Fundamentado no efeito atrativo que os videogames exercem sobre as crianças e adolescentes e que a distração da mente reduz a dor, pesquisadores do Hospital Universitário La Paz, na Espanha, observaram que pacientes pediátricos com câncer e com dor aguda intensa devido a mucosite pós quimioterapia apresentaram redução da intensidade da dor quando usavam videogames aliado ao tratamento tradicional com morfina.

Os pacientes com idades entre 4 e 17 anos foram avaliados vinte e quatro horas antes e após o uso do videogame. A intensidade da dor foi medida usando escala de avaliação numérica (pontuação 0-10), com redução significativa da dor, tanto ao engolir a própria saliva quanto em repouso, após brincar com o videogame. Foi observado também redução de 20% no consumo diário de morfina no dia em que os videogames foram utilizados, resultado de particular importância, pois uma redução na dose de morfina resulta em uma diminuição dos efeitos colaterais comumente associados a este fármaco. Por fim, os autores conseguiram ainda estabelecer que o efeito analgésico a partir do uso dos videogames nesses pacientes está fisiologicamente associado a um aumento do tônus vagal parassimpático.

Esses resultados promissores sugerem que os videogames poderiam ser incluídos como parte do plano de tratamento não farmacológico para a dor causada pela mucosite relacionada a quimioterapia em pacientes pediátricos com câncer e, com isso, causar impacto direto na qualidade de vida do paciente e na evolução da doença. Podem ainda estimular a indústria dos games no desenvolvimento de jogos eletrônicos específicos que auxiliem no controle da dor em crianças e adolescentes.

Referência: Alonso Puig M, Alonso-Prieto M, Miró J, Torres-Luna R, Plaza López de Sabando D, Reinoso-Barbero F. The Association Between Pain Relief Using Video Games and an Increase in Vagal Tone in Children With Cancer: Analytic Observational Study With a Quasi-Experimental Pre/Posttest Methodology [published correction appears in J Med Internet Res. 2020 Jul 7;22(7):e19961]. J Med Internet Res. 2020;22(3):e16013. Published 2020 Mar 30. doi:10.2196/16013

Alerta submetido em 04/12/2020 e aceito em 04/03/2021.

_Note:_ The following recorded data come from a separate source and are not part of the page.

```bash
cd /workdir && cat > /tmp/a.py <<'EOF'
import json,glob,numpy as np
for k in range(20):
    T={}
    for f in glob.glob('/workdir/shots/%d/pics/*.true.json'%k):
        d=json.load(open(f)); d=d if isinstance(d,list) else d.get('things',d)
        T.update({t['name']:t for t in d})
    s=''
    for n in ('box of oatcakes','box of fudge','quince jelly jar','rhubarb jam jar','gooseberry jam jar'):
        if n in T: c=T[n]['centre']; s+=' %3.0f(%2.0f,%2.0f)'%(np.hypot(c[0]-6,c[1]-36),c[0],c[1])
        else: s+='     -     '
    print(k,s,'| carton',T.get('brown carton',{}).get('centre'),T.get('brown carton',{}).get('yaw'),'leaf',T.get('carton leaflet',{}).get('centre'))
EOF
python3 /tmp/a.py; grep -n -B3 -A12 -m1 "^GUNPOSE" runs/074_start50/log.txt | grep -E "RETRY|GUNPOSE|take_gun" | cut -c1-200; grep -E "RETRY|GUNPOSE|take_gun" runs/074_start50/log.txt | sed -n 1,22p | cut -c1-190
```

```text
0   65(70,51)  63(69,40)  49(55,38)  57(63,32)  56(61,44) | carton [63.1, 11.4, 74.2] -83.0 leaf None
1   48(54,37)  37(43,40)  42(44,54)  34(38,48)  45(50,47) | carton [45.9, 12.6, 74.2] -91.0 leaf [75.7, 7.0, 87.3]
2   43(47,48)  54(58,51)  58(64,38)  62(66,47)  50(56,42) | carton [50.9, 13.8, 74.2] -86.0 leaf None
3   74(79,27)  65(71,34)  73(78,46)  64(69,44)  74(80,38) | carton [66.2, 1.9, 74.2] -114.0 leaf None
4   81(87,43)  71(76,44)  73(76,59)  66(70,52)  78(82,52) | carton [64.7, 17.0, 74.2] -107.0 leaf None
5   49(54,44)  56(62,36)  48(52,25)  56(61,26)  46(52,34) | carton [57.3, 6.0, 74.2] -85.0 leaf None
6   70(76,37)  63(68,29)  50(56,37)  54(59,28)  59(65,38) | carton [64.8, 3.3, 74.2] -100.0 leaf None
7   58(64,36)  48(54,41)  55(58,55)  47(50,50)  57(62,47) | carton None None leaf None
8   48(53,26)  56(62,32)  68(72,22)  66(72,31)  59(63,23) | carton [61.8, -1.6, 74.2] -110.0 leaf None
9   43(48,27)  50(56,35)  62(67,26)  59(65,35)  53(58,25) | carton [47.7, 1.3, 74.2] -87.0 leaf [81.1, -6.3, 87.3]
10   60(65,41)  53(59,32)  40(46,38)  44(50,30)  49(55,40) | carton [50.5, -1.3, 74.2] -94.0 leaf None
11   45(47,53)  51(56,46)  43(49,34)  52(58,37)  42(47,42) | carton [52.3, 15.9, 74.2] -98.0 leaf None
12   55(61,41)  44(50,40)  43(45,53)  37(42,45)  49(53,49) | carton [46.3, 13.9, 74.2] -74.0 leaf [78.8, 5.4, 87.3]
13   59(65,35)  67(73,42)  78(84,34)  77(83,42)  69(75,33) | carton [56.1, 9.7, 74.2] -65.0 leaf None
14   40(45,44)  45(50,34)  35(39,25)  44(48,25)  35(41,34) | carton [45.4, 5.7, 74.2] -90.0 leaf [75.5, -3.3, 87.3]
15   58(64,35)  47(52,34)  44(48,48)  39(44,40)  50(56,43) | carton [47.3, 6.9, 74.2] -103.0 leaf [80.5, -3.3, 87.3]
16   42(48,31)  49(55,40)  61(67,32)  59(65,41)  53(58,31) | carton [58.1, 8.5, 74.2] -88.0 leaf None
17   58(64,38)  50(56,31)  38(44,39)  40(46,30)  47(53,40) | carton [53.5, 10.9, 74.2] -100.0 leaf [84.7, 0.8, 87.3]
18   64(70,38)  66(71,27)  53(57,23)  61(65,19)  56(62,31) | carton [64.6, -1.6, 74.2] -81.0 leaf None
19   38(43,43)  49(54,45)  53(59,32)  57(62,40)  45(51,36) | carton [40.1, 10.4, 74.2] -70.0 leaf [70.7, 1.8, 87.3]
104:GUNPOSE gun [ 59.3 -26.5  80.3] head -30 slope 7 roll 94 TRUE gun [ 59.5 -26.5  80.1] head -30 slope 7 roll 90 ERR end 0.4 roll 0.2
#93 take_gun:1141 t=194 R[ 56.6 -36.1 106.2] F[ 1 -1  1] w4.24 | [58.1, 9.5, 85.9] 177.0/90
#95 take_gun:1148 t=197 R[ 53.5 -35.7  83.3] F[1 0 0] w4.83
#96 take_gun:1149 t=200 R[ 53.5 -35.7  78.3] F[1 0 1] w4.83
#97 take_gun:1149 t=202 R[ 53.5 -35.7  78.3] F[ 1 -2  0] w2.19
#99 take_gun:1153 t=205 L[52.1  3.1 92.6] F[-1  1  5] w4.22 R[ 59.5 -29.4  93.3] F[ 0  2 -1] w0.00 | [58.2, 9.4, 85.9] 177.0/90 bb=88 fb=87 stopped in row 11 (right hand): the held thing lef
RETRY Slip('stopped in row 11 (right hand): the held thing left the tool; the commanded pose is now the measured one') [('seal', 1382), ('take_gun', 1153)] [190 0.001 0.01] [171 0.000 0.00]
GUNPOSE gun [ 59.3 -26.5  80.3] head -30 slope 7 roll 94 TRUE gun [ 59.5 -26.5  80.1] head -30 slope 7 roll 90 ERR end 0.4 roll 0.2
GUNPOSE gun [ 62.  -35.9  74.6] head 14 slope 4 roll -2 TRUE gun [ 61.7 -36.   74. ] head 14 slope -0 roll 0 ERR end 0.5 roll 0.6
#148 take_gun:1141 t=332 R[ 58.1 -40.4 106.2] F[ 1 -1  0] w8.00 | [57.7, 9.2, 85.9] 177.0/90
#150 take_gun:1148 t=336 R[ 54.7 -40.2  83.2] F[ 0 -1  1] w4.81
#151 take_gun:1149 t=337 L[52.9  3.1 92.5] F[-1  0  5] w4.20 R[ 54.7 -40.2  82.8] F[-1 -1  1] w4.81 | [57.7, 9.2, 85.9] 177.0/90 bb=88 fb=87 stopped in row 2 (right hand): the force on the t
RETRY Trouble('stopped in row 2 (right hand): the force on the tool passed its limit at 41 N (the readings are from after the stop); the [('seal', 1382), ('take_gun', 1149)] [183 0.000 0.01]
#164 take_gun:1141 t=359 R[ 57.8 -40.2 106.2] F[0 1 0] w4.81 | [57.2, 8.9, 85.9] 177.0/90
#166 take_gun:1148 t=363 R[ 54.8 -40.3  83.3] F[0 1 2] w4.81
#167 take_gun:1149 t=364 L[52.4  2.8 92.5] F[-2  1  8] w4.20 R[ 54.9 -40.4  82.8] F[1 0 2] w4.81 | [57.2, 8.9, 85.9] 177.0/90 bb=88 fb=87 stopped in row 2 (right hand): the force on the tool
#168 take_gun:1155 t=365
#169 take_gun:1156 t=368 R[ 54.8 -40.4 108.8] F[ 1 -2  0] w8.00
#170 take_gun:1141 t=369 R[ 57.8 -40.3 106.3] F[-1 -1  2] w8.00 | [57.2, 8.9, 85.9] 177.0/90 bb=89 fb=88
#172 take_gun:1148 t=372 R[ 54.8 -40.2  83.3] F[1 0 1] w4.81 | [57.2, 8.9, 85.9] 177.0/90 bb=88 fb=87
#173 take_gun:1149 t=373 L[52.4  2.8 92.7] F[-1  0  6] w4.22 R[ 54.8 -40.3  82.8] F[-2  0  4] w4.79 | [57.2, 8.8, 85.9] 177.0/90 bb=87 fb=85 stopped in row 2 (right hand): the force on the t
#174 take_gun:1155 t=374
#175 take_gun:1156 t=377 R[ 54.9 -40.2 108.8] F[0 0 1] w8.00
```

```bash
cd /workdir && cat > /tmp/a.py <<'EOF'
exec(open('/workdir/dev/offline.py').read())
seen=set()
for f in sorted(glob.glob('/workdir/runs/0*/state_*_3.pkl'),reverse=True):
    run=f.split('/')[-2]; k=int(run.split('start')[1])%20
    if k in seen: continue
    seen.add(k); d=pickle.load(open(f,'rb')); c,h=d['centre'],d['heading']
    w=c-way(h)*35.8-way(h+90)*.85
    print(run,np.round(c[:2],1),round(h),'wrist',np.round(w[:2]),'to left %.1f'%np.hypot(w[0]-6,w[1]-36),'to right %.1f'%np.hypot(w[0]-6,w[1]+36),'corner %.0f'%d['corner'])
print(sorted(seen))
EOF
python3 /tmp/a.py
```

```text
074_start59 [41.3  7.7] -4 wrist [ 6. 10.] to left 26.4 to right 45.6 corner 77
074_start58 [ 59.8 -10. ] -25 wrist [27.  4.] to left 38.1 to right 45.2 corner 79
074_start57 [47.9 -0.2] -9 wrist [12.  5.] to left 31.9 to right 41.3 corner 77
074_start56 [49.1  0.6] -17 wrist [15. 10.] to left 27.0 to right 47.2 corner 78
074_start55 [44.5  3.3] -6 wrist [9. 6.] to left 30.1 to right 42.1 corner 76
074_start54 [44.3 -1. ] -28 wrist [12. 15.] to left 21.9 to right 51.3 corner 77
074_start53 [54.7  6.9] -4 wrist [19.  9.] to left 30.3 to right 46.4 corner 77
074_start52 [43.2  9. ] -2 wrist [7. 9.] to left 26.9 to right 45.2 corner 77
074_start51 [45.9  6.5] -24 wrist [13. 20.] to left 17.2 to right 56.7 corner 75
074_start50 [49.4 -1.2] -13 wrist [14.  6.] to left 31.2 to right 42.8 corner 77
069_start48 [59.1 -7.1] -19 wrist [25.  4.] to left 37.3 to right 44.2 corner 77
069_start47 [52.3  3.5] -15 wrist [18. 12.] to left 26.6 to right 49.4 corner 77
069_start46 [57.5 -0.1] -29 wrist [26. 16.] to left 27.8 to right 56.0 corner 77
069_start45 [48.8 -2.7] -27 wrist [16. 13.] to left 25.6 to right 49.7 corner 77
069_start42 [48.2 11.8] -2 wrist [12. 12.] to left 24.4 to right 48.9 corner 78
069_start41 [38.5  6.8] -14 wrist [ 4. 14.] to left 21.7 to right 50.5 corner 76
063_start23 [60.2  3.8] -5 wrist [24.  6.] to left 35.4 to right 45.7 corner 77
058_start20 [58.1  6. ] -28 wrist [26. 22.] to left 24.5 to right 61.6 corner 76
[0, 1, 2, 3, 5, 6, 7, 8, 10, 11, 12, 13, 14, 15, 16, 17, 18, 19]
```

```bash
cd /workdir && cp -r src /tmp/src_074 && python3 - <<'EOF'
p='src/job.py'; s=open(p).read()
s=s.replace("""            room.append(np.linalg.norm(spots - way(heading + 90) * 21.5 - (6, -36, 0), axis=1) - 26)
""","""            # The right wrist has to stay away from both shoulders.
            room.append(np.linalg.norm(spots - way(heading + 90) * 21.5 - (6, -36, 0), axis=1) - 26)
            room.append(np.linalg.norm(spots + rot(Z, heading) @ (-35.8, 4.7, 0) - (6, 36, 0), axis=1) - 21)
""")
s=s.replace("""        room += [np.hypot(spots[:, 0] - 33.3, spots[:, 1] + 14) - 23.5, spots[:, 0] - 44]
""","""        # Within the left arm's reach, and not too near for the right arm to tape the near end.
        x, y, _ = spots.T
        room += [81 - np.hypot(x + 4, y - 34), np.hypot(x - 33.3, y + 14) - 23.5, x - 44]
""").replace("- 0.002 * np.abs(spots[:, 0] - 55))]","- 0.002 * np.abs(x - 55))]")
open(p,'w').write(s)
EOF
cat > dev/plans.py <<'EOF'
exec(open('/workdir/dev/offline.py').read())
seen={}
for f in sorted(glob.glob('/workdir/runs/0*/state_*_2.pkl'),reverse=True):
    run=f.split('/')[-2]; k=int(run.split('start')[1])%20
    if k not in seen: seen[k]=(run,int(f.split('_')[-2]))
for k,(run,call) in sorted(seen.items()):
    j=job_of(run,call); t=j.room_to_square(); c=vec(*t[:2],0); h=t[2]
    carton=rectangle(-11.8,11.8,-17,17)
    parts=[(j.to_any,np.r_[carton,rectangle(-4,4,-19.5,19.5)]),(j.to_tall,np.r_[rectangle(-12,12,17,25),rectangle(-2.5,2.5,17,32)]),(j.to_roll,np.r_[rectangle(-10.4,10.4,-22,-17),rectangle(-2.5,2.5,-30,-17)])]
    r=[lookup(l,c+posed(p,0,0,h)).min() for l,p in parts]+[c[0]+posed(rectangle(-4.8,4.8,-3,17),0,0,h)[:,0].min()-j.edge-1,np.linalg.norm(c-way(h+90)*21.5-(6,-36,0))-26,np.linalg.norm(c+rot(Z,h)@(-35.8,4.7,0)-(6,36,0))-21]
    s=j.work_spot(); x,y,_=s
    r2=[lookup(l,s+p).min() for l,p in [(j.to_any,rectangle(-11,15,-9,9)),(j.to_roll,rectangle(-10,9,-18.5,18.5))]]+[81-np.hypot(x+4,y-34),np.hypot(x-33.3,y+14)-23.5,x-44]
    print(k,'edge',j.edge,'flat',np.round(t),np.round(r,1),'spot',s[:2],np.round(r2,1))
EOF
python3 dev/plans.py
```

Escrito por Cássia Vargas Lordêlo.

 

2. Aromaterapia tem efeitos ansiolíticos e analgésicos em crianças submetidas a procedimento odontológico
O medo de ir ao dentista e a ansiedade no consultório odontológico afetam muitas crianças. O som metálico da broca girando, o cheiro pungente de eugenol, a visão do sangue descendo pelo ralo; muitos são os estímulos que causam ansiedade. A consequência dessa angústia é uma maior sensibilidade à dor. Para reduzir a ansiedade e a percepção da dor de crianças submetidas a procedimentos odontológicos, duas pesquisadoras iranianas especializadas em odontologia pediátrica estudaram o efeito da aromaterapia com óleo de lavanda. A aromaterapia consiste na aplicação de uma fragrância para produzir um efeito fisiológico positivo por meio do olfato; a lavanda é conhecida por seu efeito calmante.

Vinte e quatro crianças com 7 a 9 anos de idade foram divididas em dois grupos. As crianças do primeiro grupo foram submetidas à aromaterapia durante o procedimento odontológico. Para isso, havia no consultório um difusor contendo água e duas gotas de óleo essencial de lavanda. As crianças do segundo grupo (controle) foram expostas apenas ao difusor contendo água pura. O procedimento odontológico incluiu uma injeção de anestésico local seguida por uma restauração. Foram coletadas amostras de saliva antes e ao final do procedimento para quantificação de cortisol, a frequência cardíaca foi monitorada durante o procedimento e o nível de dor das crianças durante a injeção do anestésico foi medido com a Escala de Faces de Intensidade de Dor. Uma semana depois, o procedimento foi repetido, porém os grupos foram invertidos: as crianças que haviam sido expostas à aromaterapia passaram a compor um novo grupo controle e vice-versa.

A aromaterapia com óleo essencial resultou em menores níveis de cortisol salivar e menor frequência cardíaca nas crianças submetidas ao procedimento odontológico, indicando que a lavanda reduziu os níveis de ansiedade. Além disso, o óleo de lavanda também resultou em menores níveis de dor durante a injeção de anestésico, o que pode ter relação com o controle da ansiedade e do aspecto emocional da dor. A aromaterapia com óleo de lavanda é segura para a maioria das pessoas e pode ser uma estratégia útil no controle da ansiedade e da dor em crianças submetidas a procedimentos médicos e odontológicos.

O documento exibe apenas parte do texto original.